Devant les évêques réunis pour le premier grand rassemblement amazonien, le cardinal Michael Czerny, préfet du Dicastère pour le Service du développement humain intégral, a délivré une homélie remarquée. Il y a rappelé que le martyre n’appartient pas au passé, mais qu’il est une réalité actuelle, profondément enracinée dans la vie de l’Église latino-américaine et amazonienne. « Aujourd’hui, nous célébrons la mémoire, la présence des martyrs que nous avons connus et qui nous ont connus. Nous célébrons quelque chose d’actuel et non quelque chose du passé », a-t-il affirmé.
Ce propos semblent marquer un tournant pour ce cardinal, jusque-là perçu comme l’un des visages les plus emblématiques de la ligne sociale et écologique du pape François, qui met désormais au premier plan le témoignage chrétien et la fidélité au Christ, jusqu’au don de la vie. « Le mot martyr signifie témoin, et tous les baptisés sont appelés à vivre et à témoigner du Christ dans leur vie quotidienne, même au prix de leur existence », a-t-il rappelé.
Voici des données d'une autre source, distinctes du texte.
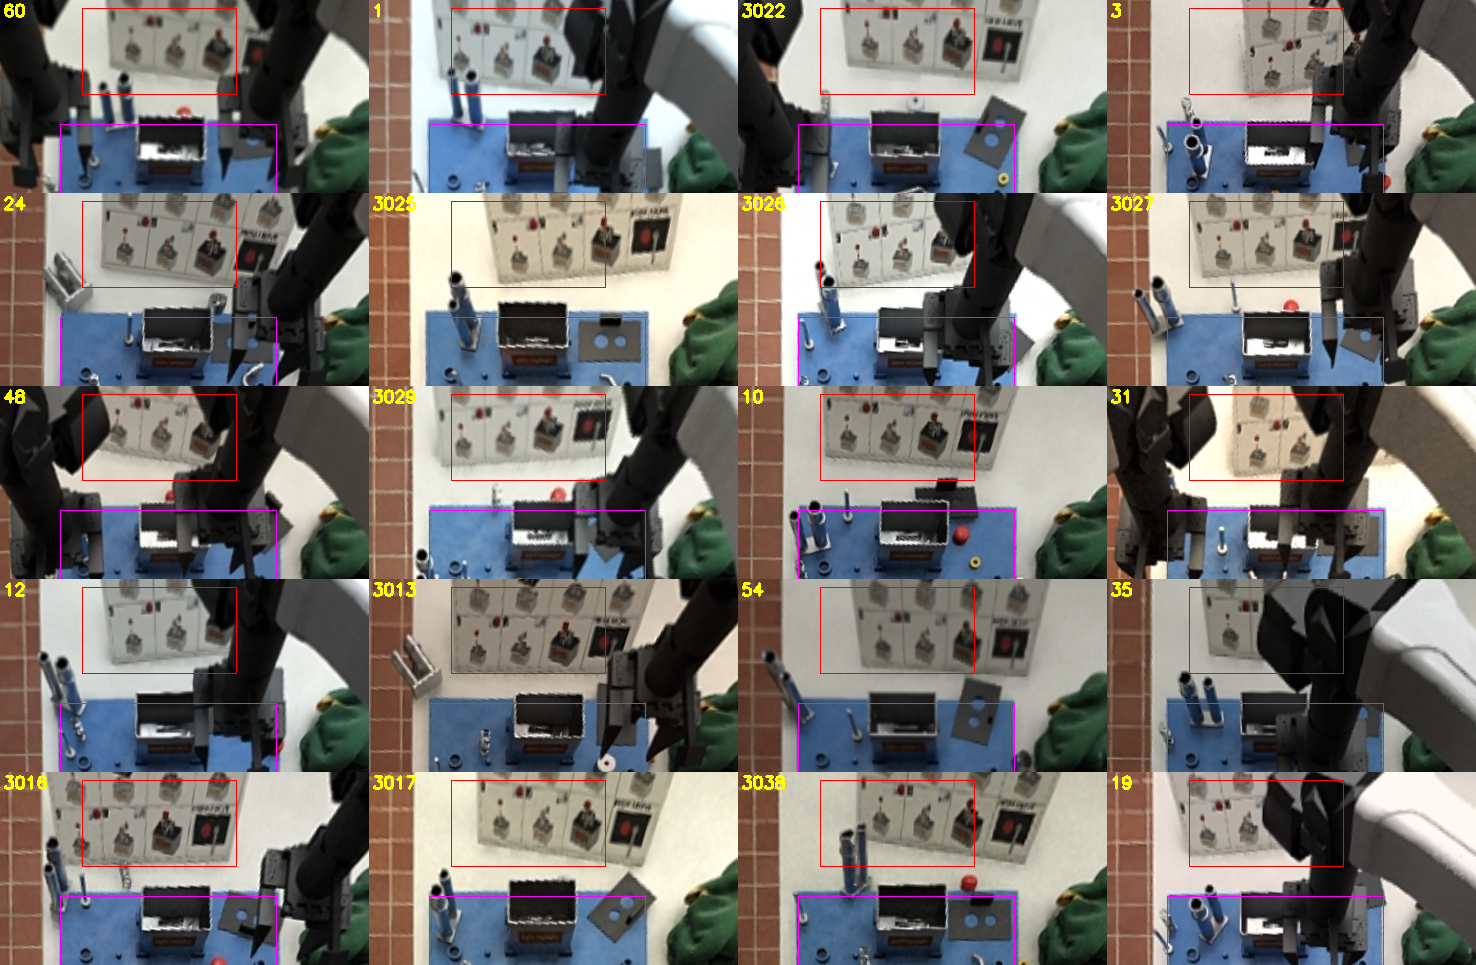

Né en 1946 en Tchécoslovaquie, émigré au Canada et entré chez les jésuites, Michael Czerny s’est longtemps distingué comme un acteur de la justice sociale. Ordonné prêtre en 1973, il a fondé le Forum jésuite pour la foi et la justice sociales à Toronto, puis travaillé au Salvador après l’assassinat des jésuites en 1989. En Afrique, il a mis en place le réseau jésuite africain sur le sida (AJAN).À Rome, il a été nommé sous-secrétaire de la Section des migrants et des réfugiés en 2017, devenant l’un des plus proches collaborateurs du pape François sur la question migratoire et écologique. Créé cardinal en 2019, il a été confirmé en 2022 comme préfet du Dicastère pour le développement humain intégral. Tout son parcours semblait alors incarner la ligne de François, défense des migrants, écologie intégrale, fraternité humaine.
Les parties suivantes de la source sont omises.